Channeling a view from the other side

Thomas Hogan Kevin Dykes

July 30, 2021

I am a criminal. Nice to meet you. I am 21 years old, right at the peak of my criminal power. I live in a big city. I have been to juvenile placement, county jail, and state prison. Let me tell you what I think about today’s criminal-justice system.

Before we go any further, please disabuse yourself of the notion that I am dumb. I watch, listen, and learn from what happens around me. In some ways, I’m probably smarter than you. I bought three kilograms of cocaine for $93,000 last week. Quick: tell me how many quarter pounds, ounces, and eight-balls I have, and what should I sell each amount for if I need to make $250,000. I did that in my head while you were reaching for a calculator.
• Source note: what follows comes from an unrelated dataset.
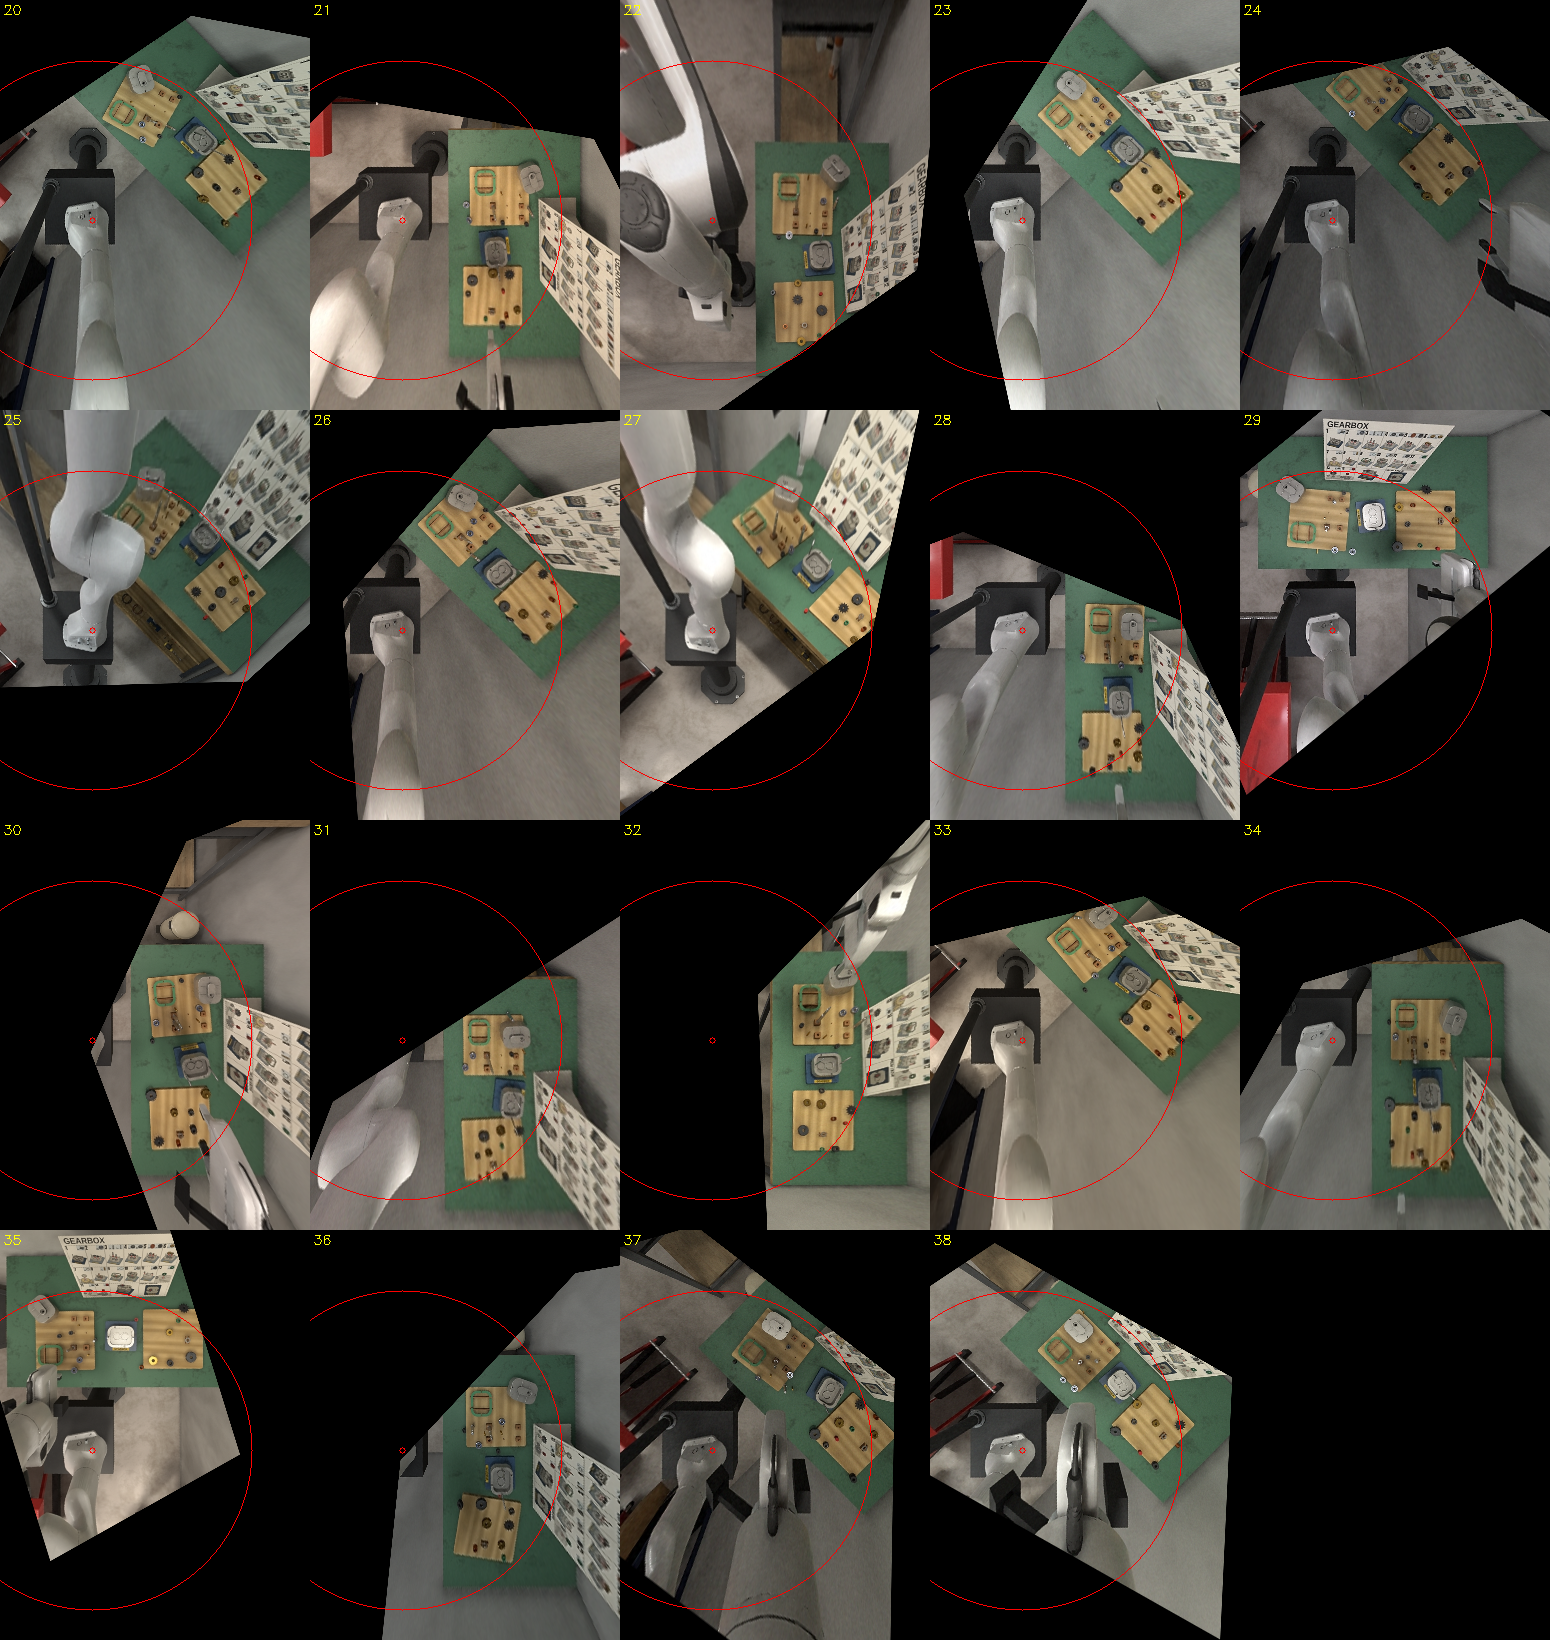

The media and academics call us “nonviolent drug offenders,” but a nonviolent drug dealer is like a kindergarten teacher who doesn’t like kids: out of work. We sit on highly valuable merchandise and stacks of cash; of course, we carry guns. We are always at risk of being robbed, of what business people would call “hostile takeovers.” Since we can’t go to the police and complain, we’re as violent as we need to be to protect our business and our territory. Sometimes that requires merely the threat of violence, sometimes more.

Guns are easy to get, though I have a felony record and bad intentions. I can buy a gun on the street for $200. I can get a civilian with a clean record to walk into a gun store and buy me a new one. Ghost guns are available, though not really necessary. You can incentivize gun buybacks, outlaw assault rifles, confiscate bump stocks, or create new laws; none of it affects me.


So life is pretty good for me right now. In the Wall Street Journal the other day, Peggy Noonan called this a “golden age for street criminals.” But I might not make it long beyond 25 years old. With all the drama out here, I could end up dead. A lot of guys in my neighborhood have been killed. Or I might go to prison for a long stretch if the federal authorities or state attorney general get involved. I am living out the old curse: “May you live in interesting times.”

Is there any chance that America comes to its senses and starts cracking down on guys like me? I look at social media, listen to the news, read the occasional newspaper, and pay attention to politics. I don’t see it happening for at least a decade. So I’m going to keep doing what I do. Nothing personal—just business.